Rainer Kolbe - Das Kind

 

181 Mein Kind stiehlt keine gebrauchten Schuhe

Es war die Rede von der Post, die die Post bringt, von Hermes, dem Götterboten, zuletzt auch von der Elternpost, also der Post, die FÜR Eltern bestimmt ist und dort keineswegs immer ankommt.

Es gibt noch ein weitere, sehr seltene und dafür um so spannendere Variante der Elternpost. Das ist die Post VON Eltern FÜR Eltern. Einen solchen Brief bekamen wir vorvergangenen Freitag. Das war just der Tag, an dem unser Kind beschloss, seine Inliner mit in die Schule zu nehmen, weil es doch nach der Schule direkt zur Lieblingsfreundin Nunu wollte. Ich hatte Bedenken: Was würde sein, wenn die geliebten und teuren Inliner in der Schulgarderobe herumstehen und jemand sich dächte, oha, die sehen aber cool aus, „wegfinden“ ist das Stichwort.

Nun, das Kind klopfte mich weich, die Inliner wurden nicht gestohlen, und am Abend fand ich in des Kindes Postmappe besagte seltene und spannende Elternpost: Da schrieb eine Mutter eine volle Seite Text und hat den Brief für alle Eltern kopiert und in der Schule jedem Kind in seine Postmappe legen lassen. Worum ging’s? In der Schule waren Schuhe abhanden gekommen.

Wie kann das sein? Ungefähr so: Wenn die Kinder morgens in der Schule ankommen, ziehen sie ihre schlammverkrusteten und zudem mit übel riechendem Stalldung (Landkinder!) verklebte Schuhe aus und ihre Schulhausschuhe an. Das hält die Schule sauber.

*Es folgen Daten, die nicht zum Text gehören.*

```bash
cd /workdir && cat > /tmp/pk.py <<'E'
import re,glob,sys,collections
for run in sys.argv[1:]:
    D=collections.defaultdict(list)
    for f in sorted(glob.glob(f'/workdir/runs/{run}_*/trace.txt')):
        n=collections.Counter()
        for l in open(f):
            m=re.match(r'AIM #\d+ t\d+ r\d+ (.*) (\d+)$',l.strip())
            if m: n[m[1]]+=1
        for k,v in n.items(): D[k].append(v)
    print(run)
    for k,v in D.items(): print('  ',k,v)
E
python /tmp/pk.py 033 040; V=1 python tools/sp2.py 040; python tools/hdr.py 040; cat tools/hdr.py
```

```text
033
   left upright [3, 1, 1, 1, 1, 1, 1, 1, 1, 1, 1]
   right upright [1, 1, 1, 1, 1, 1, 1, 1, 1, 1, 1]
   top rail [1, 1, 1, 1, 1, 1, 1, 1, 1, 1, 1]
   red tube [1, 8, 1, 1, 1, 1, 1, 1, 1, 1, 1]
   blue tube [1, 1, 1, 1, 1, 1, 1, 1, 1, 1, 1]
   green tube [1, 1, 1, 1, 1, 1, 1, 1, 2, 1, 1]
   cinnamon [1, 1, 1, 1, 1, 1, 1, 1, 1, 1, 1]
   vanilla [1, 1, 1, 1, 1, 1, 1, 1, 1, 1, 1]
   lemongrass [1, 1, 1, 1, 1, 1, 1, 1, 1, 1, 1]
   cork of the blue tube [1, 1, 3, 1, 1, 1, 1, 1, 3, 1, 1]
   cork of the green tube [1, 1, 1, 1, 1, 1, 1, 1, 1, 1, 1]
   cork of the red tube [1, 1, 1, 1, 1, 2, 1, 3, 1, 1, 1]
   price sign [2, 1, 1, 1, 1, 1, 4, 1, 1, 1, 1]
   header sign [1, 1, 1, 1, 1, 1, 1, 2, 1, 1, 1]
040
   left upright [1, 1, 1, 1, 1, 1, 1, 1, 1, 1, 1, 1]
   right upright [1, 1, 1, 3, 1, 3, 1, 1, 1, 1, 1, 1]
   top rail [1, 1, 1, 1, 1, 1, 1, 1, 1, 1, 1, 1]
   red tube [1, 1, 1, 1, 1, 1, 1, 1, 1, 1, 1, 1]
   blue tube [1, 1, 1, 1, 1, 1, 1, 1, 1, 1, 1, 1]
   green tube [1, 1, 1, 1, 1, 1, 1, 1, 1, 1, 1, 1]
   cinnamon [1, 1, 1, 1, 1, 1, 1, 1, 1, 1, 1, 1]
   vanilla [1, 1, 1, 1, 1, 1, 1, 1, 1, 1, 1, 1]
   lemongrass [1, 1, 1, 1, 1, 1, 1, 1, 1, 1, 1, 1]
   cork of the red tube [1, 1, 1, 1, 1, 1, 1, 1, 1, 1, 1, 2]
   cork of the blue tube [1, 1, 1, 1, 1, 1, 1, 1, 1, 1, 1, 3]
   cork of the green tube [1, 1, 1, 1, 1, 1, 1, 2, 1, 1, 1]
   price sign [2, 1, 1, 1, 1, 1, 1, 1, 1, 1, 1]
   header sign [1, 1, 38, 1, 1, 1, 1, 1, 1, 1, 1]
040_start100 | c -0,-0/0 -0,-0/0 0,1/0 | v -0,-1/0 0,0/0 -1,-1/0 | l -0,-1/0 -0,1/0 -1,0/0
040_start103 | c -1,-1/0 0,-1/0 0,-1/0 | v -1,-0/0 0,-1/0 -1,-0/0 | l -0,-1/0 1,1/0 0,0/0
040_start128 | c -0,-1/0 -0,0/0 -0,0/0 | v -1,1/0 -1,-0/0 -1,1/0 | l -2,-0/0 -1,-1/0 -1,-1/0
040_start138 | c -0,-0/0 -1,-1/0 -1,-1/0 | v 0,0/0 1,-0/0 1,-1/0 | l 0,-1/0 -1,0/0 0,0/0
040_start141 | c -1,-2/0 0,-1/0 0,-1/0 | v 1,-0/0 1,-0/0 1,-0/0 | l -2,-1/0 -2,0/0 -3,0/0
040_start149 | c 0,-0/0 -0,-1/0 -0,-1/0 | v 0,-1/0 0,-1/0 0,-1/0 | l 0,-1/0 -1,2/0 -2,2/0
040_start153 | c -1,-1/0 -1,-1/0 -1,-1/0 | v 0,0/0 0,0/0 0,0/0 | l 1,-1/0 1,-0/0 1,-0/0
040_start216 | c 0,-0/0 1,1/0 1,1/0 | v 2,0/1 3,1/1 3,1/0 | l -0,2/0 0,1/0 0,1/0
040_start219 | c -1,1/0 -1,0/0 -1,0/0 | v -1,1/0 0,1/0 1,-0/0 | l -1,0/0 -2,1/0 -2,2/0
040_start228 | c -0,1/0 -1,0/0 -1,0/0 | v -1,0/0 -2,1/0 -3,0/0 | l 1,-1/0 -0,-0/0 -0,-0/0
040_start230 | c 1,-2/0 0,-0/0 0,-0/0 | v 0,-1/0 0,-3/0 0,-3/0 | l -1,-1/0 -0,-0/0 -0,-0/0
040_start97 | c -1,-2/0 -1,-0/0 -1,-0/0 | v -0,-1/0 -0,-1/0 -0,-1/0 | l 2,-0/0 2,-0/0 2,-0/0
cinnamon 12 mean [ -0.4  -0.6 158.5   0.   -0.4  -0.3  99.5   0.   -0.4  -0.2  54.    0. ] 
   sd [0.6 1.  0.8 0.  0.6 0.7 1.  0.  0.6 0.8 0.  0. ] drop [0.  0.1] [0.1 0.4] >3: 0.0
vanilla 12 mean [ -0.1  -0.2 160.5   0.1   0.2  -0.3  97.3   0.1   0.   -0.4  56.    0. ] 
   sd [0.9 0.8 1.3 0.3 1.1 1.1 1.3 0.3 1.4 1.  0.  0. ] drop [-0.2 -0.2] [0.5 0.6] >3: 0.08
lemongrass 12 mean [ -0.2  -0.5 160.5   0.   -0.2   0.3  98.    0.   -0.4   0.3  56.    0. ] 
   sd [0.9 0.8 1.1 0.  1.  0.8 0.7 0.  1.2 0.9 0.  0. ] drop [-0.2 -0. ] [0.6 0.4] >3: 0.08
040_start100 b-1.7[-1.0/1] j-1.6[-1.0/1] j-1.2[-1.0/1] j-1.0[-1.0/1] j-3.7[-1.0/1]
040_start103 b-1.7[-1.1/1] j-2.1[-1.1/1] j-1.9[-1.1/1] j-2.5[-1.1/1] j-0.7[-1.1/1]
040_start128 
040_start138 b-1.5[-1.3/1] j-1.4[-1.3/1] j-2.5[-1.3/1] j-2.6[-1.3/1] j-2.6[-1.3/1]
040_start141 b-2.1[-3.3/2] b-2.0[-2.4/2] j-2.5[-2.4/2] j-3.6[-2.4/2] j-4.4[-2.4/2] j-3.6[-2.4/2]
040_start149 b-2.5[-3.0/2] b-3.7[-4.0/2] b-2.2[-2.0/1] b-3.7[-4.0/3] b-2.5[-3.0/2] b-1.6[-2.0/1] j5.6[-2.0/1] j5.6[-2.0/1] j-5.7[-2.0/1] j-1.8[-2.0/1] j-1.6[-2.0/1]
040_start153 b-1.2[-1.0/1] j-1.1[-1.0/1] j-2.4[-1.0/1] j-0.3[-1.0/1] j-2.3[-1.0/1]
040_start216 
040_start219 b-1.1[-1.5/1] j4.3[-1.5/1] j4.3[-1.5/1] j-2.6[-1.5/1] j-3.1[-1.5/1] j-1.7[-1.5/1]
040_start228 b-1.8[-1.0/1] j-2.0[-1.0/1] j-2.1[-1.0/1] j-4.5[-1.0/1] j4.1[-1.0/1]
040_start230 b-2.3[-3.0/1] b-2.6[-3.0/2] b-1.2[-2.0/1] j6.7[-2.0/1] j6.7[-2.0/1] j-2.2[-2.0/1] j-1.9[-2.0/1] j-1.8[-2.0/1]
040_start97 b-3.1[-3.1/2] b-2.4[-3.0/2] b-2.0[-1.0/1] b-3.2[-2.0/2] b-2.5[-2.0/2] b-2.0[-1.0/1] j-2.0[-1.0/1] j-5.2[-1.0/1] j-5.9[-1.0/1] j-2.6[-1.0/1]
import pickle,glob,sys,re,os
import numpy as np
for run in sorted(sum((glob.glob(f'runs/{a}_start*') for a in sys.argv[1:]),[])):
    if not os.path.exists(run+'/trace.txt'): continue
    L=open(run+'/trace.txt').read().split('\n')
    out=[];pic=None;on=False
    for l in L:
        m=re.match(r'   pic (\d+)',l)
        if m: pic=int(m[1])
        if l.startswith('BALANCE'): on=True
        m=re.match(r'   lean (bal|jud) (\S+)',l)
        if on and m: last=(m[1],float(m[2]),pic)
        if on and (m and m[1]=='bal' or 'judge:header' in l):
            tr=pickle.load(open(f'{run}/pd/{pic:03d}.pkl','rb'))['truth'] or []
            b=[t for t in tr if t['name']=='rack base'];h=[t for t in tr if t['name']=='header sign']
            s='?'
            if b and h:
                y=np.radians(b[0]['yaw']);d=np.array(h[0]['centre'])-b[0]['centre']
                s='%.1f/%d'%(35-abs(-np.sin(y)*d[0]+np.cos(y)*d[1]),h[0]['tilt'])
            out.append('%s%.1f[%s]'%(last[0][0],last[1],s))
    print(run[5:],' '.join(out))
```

Und da stehen also die schmuddeligen Stalldungschuhe in Reih’ und Glied, und, klar, wenn besonders schön verschlammte oder besonders cool verkrustete Exemplare dabei sind, dann kann ein anderes Kind vielleicht mal auf die Idee kommen, sich diese Schuhe „auszuleihen“, auch wenn sie ihm selbst eher nicht gehören.

Du sollst nicht stehlen, das ist klar. Aber: Die Welt ist nicht perfekt, es soll vorkommen, dass in ihr eben doch gestohlen wird. Das ist ärgerlich, und wenn meinem Kind die Schuhe gestohlen würden, würde ich mich auch ärgern. Und bei der Schule nachfragen, ob das häufiger vorkomme und was man unternehmen können und was man seitens der Schule schon unternommen habe und was ich selbst tun könne. Aber ich würde mich sicher nicht entblöden, eine Seite Text zu verfassen, zu vervielfältigen und verteilen zu lassen!

Das Beste kommt, wie immer, zum Schluss. Am Ende eben jenes Briefes war ein Abschnitt, darauf sollte ich unterschreiben, dass ich mit meinem Kind über das Problem der gestohlenen Schuhe und über das Stehlen an sich ernsthaft gesprochen habe. Diesen Abschnitt sollte das Kind dann mitnehmen, auf dass die in der Schule gesammelten Abschnitte eben jener Mutter ausgehändigt werden.

Selbstverständlich habe ich nicht unterschrieben, ich bin doch nicht doof und bescheinige anderen Eltern, worüber ich mit meinem Kind rede oder gar zu reden haben! Bin ich anderen Eltern schriftlich Rechenschaft schuldig über den Inhalt unserer mittäglichen Tischgespräche? Ich denken: nö.

Nun steht mein Kind wahrscheinlich jetzt unter dem Verdacht, Schuhe gestohlen zu haben. Zumindest bei den Eltern des bestohlenen Kindes.

Doch mein Kind stiehlt keine gebrauchten Schuhe. Erstens: Du sollst nicht stehlen, das weiß das Kind einer Pastorin natürlich. Und zweitens bleibt der treueste aller Treuen seit kurzem zuhause am Fenster: Teddy. Denn das Kind hat Angst, dass Teddy gestohlen wird! Das ist praktisch ein Beweis: Wäre mein Kind ein Dieb, so wäre Teddy bei den Diebestouren natürlich immer dabei, zum Schmierestehen vielleicht.

Ich bin erleichtert. Weniger darüber, dass ich vor mir selbst beweisen konnte, dass mein Kind keine gebrauchten Schuhe stiehlt. Sondern vor allem wegen Teddy. Ich hatte immer große Angst, dass er in der Schule gestohlen wird.